The moon pictures from Samsung are fake. Samsung’s marketing is deceptive. It is adding detail where there is none (in this experiment, it was intentionally removed). In this article, they mention multi-frames, multi-exposures, but the reality is, it’s AI doing most of the work, not the optics, the optics aren’t capable of resolving the detail that you see.

Via John Gruber:

Have to say I’m surprised both Raymond Wong and Marques Brownlee were taken in by this. These “amazing” moon photos seem impossible optically, and, more tellingly, no one is able to get these Samsung phones to capture similarly “amazing” 100× zoom images of random objects that aren’t the moon.

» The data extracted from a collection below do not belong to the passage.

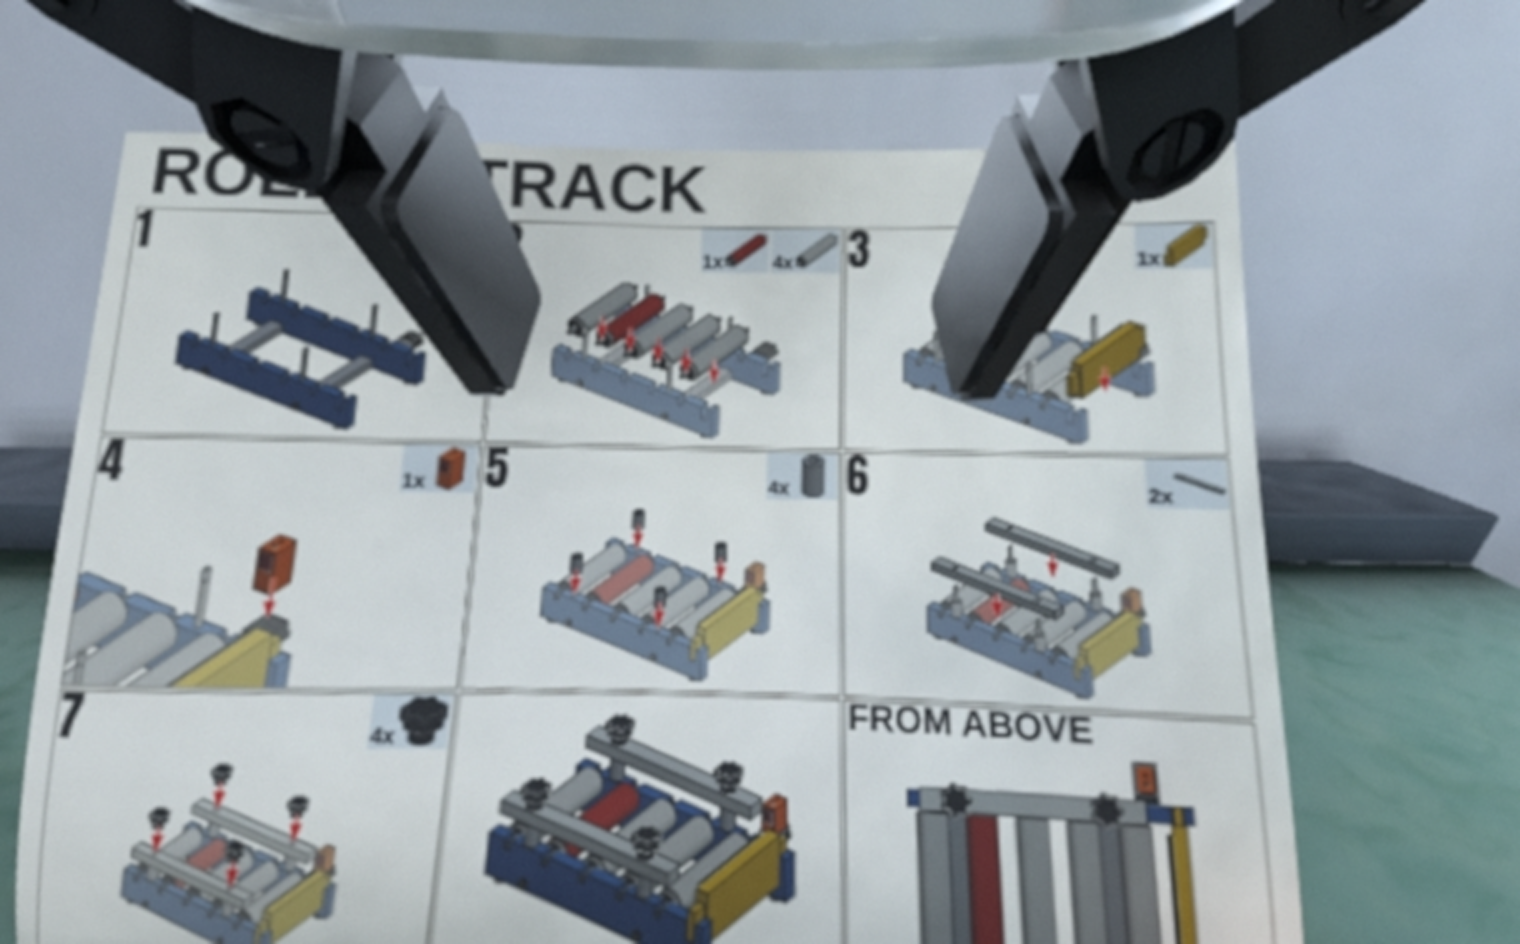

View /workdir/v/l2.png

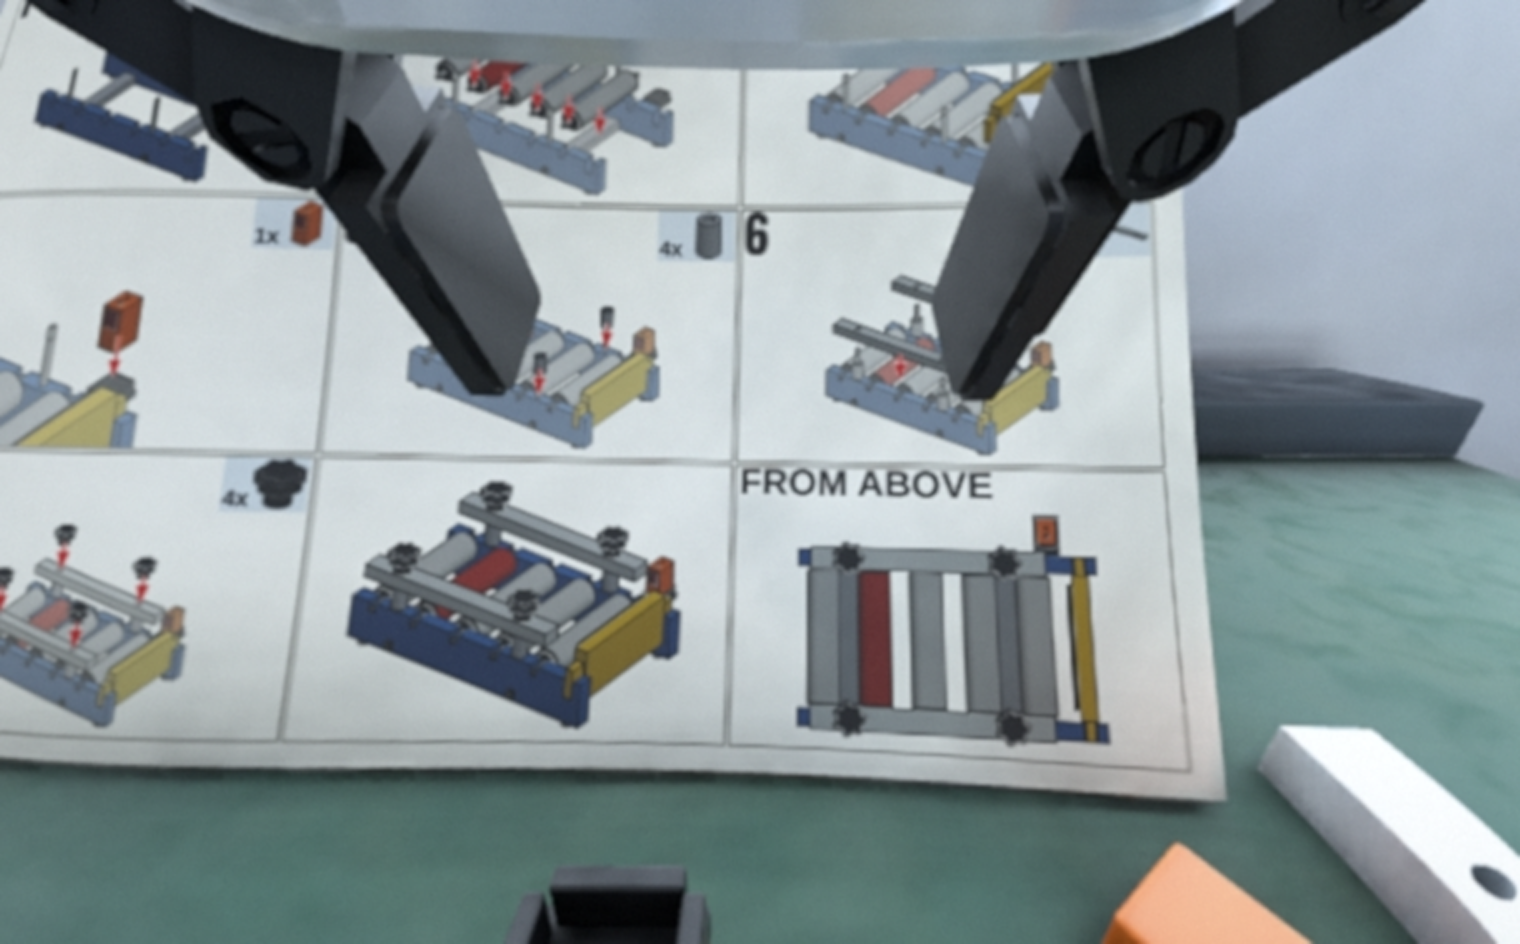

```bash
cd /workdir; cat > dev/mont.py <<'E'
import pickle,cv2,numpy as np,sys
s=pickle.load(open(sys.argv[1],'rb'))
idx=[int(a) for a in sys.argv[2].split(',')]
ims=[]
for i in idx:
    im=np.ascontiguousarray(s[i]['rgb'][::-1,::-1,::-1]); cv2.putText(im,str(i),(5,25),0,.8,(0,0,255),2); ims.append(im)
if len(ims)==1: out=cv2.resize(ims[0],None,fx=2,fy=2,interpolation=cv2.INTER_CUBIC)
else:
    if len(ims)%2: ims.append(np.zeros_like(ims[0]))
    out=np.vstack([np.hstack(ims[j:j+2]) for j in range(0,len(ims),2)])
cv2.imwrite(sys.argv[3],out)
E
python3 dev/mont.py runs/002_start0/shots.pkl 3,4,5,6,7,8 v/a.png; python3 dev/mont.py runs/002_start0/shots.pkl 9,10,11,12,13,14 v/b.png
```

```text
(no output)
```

It’s strange, since Brownlee’s words are that “It’s not an overlay,” but then he references the Huawei controversy, where it was established that the details came from an ML model rather than a bitmap overlay. So he knows that Samsung might be doing the same thing yet seems to assume it’s just a great lens.

Nick Heer:

Samsung has explained how its camera works for pictures of the Moon, and it is what you would probably expect: the camera software has been trained to identify the Moon and, because it is such a predictable object, it can reliably infer details which are not actually present. Whether these images and others like them are enhanced or generated seems increasingly like a distinction without a difference in a world where the most popular cameras rely heavily on computational power to make images better than what the optics are capable of.

Update (2023-03-16): Samsung (via Hacker News):

As part of this, Samsung developed the Scene Optimizer feature, a camera functionality which uses advanced AI to recognize objects and thus deliver the best results to users. Since the introduction of the Galaxy S21 series, Scene Optimizer has been able to recognize the moon as a specific object during the photo-taking process, and applies the feature’s detail enhancement engine to the shot.

When you’re taking a photo of the moon, your Galaxy device’s camera system will harness this deep learning-based AI technology, as well as multi-frame processing in order to further enhance details.

Update (2023-03-21): John Gruber:

There’ve been a couple of follow-ups on this since I wrote about it a few weeks ago. Marques Brownlee posted a short video, leaning into the existential question of the computation photography era: “What is a photo?” Input’s Ray Wong took umbrage at my having said he’d been “taken” by Samsung’s moon photography hype in this Twitter thread.

Samsung’s phones are rendering the moon as it was, at some point in the past when this ML model was trained.

And that’s where Samsung steps over the line into fraud. Samsung, in its advertisements, is clearly billing these moon shots as an amazing feature enabled by its 10× optical / 100× digital zoom telephoto camera lens. They literally present it as optically superior to a telescope. That’s bullshit. A telescope shows you the moon as it is. Samsung’s cameras do not.